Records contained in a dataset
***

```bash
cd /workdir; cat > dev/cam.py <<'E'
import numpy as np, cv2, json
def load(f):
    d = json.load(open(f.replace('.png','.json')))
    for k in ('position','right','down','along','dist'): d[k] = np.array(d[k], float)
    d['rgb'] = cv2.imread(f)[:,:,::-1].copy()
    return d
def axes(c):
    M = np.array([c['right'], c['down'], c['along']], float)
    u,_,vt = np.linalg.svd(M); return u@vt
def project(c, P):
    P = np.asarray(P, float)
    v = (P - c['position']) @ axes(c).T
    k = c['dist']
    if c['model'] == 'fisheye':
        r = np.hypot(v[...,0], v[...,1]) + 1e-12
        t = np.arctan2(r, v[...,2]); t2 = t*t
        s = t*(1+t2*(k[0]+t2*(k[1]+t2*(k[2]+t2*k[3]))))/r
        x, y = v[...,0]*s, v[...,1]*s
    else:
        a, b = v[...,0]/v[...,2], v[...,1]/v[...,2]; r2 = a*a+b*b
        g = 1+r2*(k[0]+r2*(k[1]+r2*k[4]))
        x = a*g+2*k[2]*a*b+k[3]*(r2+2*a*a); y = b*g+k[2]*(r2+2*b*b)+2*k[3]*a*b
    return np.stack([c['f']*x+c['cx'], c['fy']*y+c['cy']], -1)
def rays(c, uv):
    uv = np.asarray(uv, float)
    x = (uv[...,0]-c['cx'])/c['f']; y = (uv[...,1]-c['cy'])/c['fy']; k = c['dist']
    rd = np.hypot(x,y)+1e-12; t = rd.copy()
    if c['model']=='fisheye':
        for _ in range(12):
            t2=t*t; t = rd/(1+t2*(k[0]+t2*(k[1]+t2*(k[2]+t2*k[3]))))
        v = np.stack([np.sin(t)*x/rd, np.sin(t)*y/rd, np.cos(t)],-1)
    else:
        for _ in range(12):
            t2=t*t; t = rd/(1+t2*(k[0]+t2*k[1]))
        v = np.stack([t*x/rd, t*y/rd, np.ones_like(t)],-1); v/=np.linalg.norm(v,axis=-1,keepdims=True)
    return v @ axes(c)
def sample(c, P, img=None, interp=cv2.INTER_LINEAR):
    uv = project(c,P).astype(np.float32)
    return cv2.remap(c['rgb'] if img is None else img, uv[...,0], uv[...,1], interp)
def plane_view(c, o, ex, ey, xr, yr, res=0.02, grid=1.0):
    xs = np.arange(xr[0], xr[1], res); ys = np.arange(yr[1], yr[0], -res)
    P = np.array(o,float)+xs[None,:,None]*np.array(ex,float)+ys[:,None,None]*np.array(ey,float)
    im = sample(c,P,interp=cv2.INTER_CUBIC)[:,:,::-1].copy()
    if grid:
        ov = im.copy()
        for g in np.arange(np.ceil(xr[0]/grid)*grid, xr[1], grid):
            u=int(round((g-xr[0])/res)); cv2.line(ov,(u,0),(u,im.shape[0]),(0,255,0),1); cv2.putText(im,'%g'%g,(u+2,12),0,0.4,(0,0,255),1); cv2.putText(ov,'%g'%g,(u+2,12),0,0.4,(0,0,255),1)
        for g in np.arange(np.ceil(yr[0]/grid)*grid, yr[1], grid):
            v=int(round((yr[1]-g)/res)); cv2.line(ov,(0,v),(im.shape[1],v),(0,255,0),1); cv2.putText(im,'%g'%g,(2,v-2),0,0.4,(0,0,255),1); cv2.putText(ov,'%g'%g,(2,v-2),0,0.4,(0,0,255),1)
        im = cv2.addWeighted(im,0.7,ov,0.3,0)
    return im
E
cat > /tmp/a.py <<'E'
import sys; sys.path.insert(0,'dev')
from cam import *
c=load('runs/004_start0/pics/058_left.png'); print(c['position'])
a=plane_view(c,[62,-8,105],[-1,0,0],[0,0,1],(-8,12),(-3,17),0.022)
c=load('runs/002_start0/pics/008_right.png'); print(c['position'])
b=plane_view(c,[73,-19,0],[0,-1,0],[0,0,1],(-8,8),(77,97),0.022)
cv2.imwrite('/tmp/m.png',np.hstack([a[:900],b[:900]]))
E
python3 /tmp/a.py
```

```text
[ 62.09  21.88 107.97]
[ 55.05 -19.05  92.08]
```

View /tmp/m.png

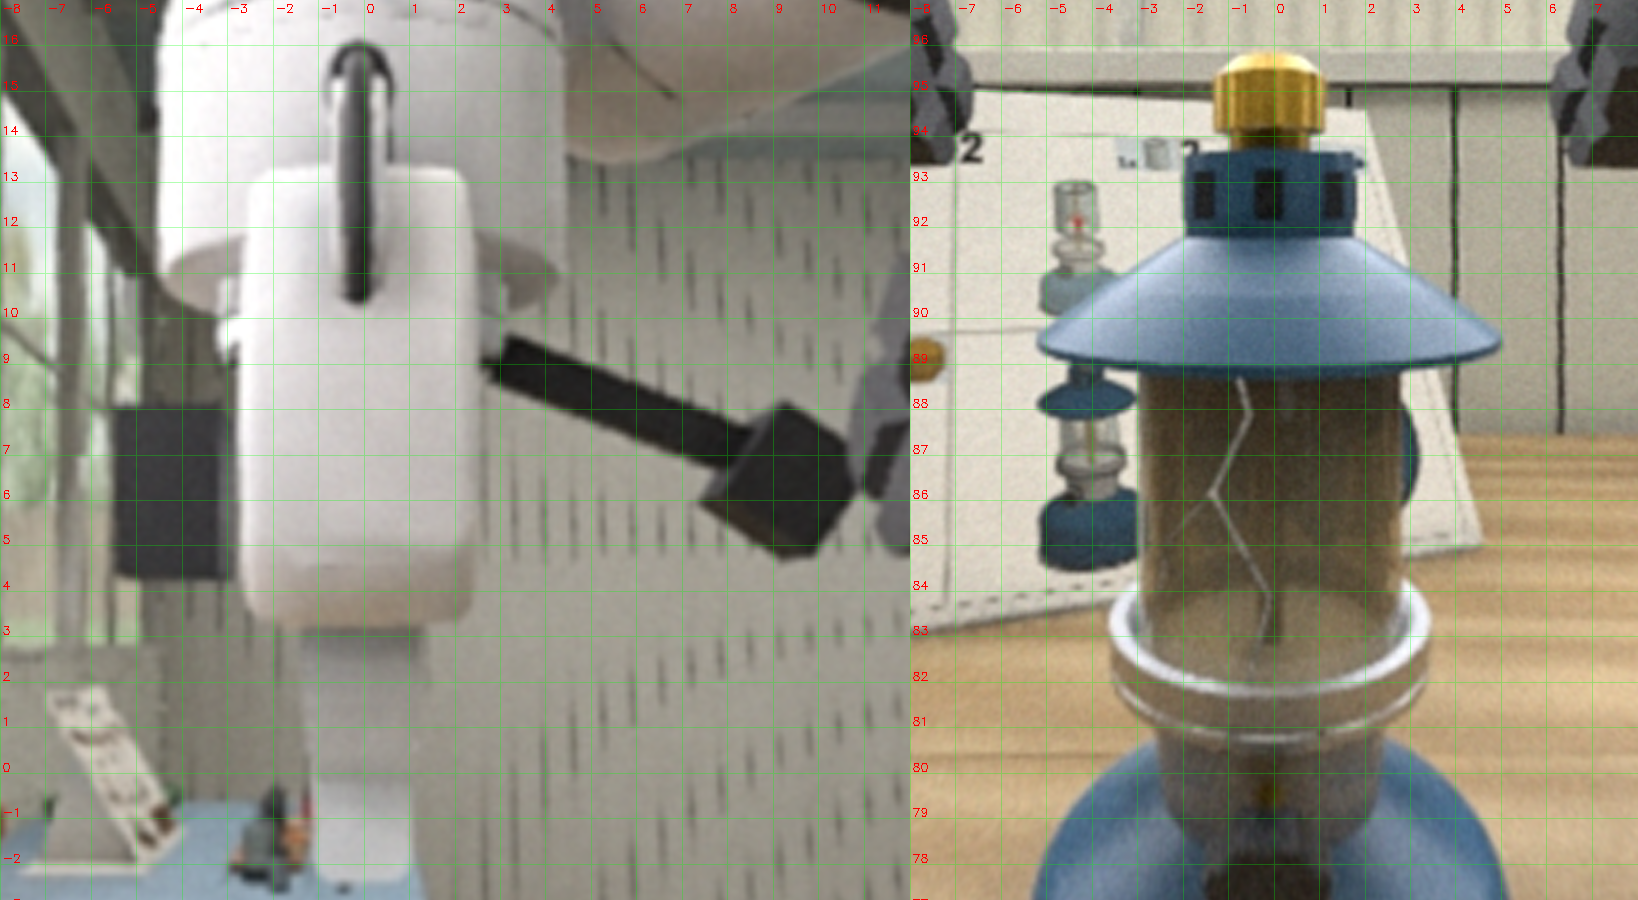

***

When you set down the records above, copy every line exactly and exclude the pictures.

```bash
cd /workdir; cat > dev/cam.py <<'E'
import numpy as np, cv2, json
def load(f):
    d = json.load(open(f.replace('.png','.json')))
    for k in ('position','right','down','along','dist'): d[k] = np.array(d[k], float)
    d['rgb'] = cv2.imread(f)[:,:,::-1].copy()
    return d
def axes(c):
    M = np.array([c['right'], c['down'], c['along']], float)
    u,_,vt = np.linalg.svd(M); return u@vt
def project(c, P):
    P = np.asarray(P, float)
    v = (P - c['position']) @ axes(c).T
    k = c['dist']
    if c['model'] == 'fisheye':
        r = np.hypot(v[...,0], v[...,1]) + 1e-12
        t = np.arctan2(r, v[...,2]); t2 = t*t
        s = t*(1+t2*(k[0]+t2*(k[1]+t2*(k[2]+t2*k[3]))))/r
        x, y = v[...,0]*s, v[...,1]*s
    else:
        a, b = v[...,0]/v[...,2], v[...,1]/v[...,2]; r2 = a*a+b*b
        g = 1+r2*(k[0]+r2*(k[1]+r2*k[4]))
        x = a*g+2*k[2]*a*b+k[3]*(r2+2*a*a); y = b*g+k[2]*(r2+2*b*b)+2*k[3]*a*b
    return np.stack([c['f']*x+c['cx'], c['fy']*y+c['cy']], -1)
def rays(c, uv):
    uv = np.asarray(uv, float)
    x = (uv[...,0]-c['cx'])/c['f']; y = (uv[...,1]-c['cy'])/c['fy']; k = c['dist']
    rd = np.hypot(x,y)+1e-12; t = rd.copy()
    if c['model']=='fisheye':
        for _ in range(12):
            t2=t*t; t = rd/(1+t2*(k[0]+t2*(k[1]+t2*(k[2]+t2*k[3]))))
        v = np.stack([np.sin(t)*x/rd, np.sin(t)*y/rd, np.cos(t)],-1)
    else:
        for _ in range(12):
            t2=t*t; t = rd/(1+t2*(k[0]+t2*k[1]))
        v = np.stack([t*x/rd, t*y/rd, np.ones_like(t)],-1); v/=np.linalg.norm(v,axis=-1,keepdims=True)
    return v @ axes(c)
def sample(c, P, img=None, interp=cv2.INTER_LINEAR):
    uv = project(c,P).astype(np.float32)
    return cv2.remap(c['rgb'] if img is None else img, uv[...,0], uv[...,1], interp)
def plane_view(c, o, ex, ey, xr, yr, res=0.02, grid=1.0):
    xs = np.arange(xr[0], xr[1], res); ys = np.arange(yr[1], yr[0], -res)
    P = np.array(o,float)+xs[None,:,None]*np.array(ex,float)+ys[:,None,None]*np.array(ey,float)
    im = sample(c,P,interp=cv2.INTER_CUBIC)[:,:,::-1].copy()
    if grid:
        ov = im.copy()
        for g in np.arange(np.ceil(xr[0]/grid)*grid, xr[1], grid):
            u=int(round((g-xr[0])/res)); cv2.line(ov,(u,0),(u,im.shape[0]),(0,255,0),1); cv2.putText(im,'%g'%g,(u+2,12),0,0.4,(0,0,255),1); cv2.putText(ov,'%g'%g,(u+2,12),0,0.4,(0,0,255),1)
        for g in np.arange(np.ceil(yr[0]/grid)*grid, yr[1], grid):
            v=int(round((yr[1]-g)/res)); cv2.line(ov,(0,v),(im.shape[1],v),(0,255,0),1); cv2.putText(im,'%g'%g,(2,v-2),0,0.4,(0,0,255),1); cv2.putText(ov,'%g'%g,(2,v-2),0,0.4,(0,0,255),1)
        im = cv2.addWeighted(im,0.7,ov,0.3,0)
    return im
E
cat > /tmp/a.py <<'E'
import sys; sys.path.insert(0,'dev')
from cam import *
c=load('runs/004_start0/pics/058_left.png'); print(c['position'])
a=plane_view(c,[62,-8,105],[-1,0,0],[0,0,1],(-8,12),(-3,17),0.022)
c=load('runs/002_start0/pics/008_right.png'); print(c['position'])
b=plane_view(c,[73,-19,0],[0,-1,0],[0,0,1],(-8,8),(77,97),0.022)
cv2.imwrite('/tmp/m.png',np.hstack([a[:900],b[:900]]))
E
python3 /tmp/a.py
```

```text
[ 62.09  21.88 107.97]
[ 55.05 -19.05  92.08]
```

View /tmp/m.png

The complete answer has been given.